Наоборот, предупреждают, что скоро её станет меньше.
«Куда ж ещё меньше то», – думает Кэйя
Проклятие его родины неторопливо распространялось в своём носителе, путало сознание, подчиняло себе, чтобы в конце концов привести человека туда, где он должен находиться – в погребённой временем могиле мёртвой страны.
Оно возвращало всё на свои места, восполняло пробелы, восстанавливало привычный порядок вещей.
Да и проклятием то оно звалось лишь потому, что причиняло муки тем, кто противился его сладким речам, шепоткам в голове, манящим зовам вернуться туда, где ты должен быть. Вернуться домой.
Жаль только, что Кэйе была непривычна тоска по родине. Его дом был здесь, в Мондштадте, который он поклялся защищать ценой жизни.
Альбедо явно переживал именно по этому поводу. Было ясно как день – Кэйя добровольно не уйдёт, не сбросит свои обязанности на других капитанов Ордо Фавониус, не ляжет в уготовленную ему погребальную яму, покорно опустив веки.
Кэйя тоже знает, что он ухватится за надежду, стоит ей только еле заметно мелькнуть, даже за самую безрассудную
– Я понял, – отвечает он, догадываясь, что Альбедо уже заранее не нравится в этом ответе всё: то, как он звучит, то, из каких слов состоит. Серьёзность без капли ехидства – это так не про него, не про Кэйю, что Альбедо злится за них двоих. Будто должен как-то его поддержать. Хотя бы потому, что сам диагностировал всплеск проклятой энергии, сам придал их общим подозрениям словесную форму.
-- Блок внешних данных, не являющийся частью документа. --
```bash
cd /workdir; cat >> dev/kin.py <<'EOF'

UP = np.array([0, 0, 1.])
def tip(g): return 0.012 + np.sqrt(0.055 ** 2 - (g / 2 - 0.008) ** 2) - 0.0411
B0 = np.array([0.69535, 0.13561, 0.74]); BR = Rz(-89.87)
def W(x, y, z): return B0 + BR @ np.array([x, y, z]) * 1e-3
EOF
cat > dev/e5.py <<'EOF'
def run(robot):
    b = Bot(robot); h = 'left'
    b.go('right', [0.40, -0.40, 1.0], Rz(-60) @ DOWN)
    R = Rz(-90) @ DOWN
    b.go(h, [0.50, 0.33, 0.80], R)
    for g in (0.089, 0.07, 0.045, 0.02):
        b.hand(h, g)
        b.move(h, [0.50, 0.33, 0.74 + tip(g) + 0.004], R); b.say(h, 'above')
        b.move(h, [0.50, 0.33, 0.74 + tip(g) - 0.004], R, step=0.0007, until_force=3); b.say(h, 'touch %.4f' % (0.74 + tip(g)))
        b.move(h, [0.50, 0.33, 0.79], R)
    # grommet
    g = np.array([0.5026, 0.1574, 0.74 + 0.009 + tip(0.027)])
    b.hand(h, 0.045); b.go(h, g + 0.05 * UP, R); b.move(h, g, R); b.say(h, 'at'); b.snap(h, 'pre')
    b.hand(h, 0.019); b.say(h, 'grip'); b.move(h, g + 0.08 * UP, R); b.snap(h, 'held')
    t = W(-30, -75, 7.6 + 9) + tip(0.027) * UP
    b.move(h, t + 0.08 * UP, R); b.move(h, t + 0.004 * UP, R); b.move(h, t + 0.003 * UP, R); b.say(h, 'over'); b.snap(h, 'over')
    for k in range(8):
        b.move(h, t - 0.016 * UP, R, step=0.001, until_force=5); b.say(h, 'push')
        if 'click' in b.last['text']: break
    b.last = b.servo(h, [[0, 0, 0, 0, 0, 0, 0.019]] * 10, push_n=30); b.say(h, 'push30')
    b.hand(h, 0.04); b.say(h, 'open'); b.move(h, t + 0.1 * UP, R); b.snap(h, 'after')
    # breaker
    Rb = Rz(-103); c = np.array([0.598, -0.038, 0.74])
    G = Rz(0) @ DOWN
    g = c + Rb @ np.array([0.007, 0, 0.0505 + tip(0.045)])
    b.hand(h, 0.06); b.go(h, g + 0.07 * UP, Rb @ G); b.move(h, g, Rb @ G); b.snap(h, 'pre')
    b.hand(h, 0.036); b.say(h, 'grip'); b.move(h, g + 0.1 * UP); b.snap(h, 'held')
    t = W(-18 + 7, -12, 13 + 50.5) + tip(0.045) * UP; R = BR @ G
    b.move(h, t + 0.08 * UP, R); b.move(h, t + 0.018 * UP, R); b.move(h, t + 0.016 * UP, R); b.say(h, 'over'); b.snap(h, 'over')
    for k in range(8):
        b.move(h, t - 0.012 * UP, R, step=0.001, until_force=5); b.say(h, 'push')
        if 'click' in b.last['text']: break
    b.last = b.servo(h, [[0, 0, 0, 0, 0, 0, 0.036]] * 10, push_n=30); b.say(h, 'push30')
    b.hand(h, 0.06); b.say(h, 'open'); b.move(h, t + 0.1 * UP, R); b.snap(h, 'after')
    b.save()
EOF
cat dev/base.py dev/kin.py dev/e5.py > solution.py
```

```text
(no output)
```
Ведь пока не сказано вслух, ничего не важно, ничего не существует
– Нет, Кэйя, подожди, это ведь...
– Альбедо, – останавливает он. Внезапно его облик становится таким осознанным, будто это не он только что выглядел потеряннее бездомного щенка под дождём. – Я всё понимаю. Это всё равно должно было когда-то произойти, ты ведь и сам знаешь.
– Вот именно, я знаю. Это всё ведь... – он обвёл воздух рукой, умещая в этот жест всё, что навалилось в последнее время. Кэйя его понимал – пересказывать всё заново не было ни сил, ни времени, ни желания ни у одного из них. – Джинн поймёт, если ты ей всё расскажешь. Тебе не нужно ещё больше усугублять ситуацию своими миссиями.
Кэйя неуместно для ситуации улыбнулся. Кто, если не он? «Усугубит». Растопчет, разворошит, разобьёт.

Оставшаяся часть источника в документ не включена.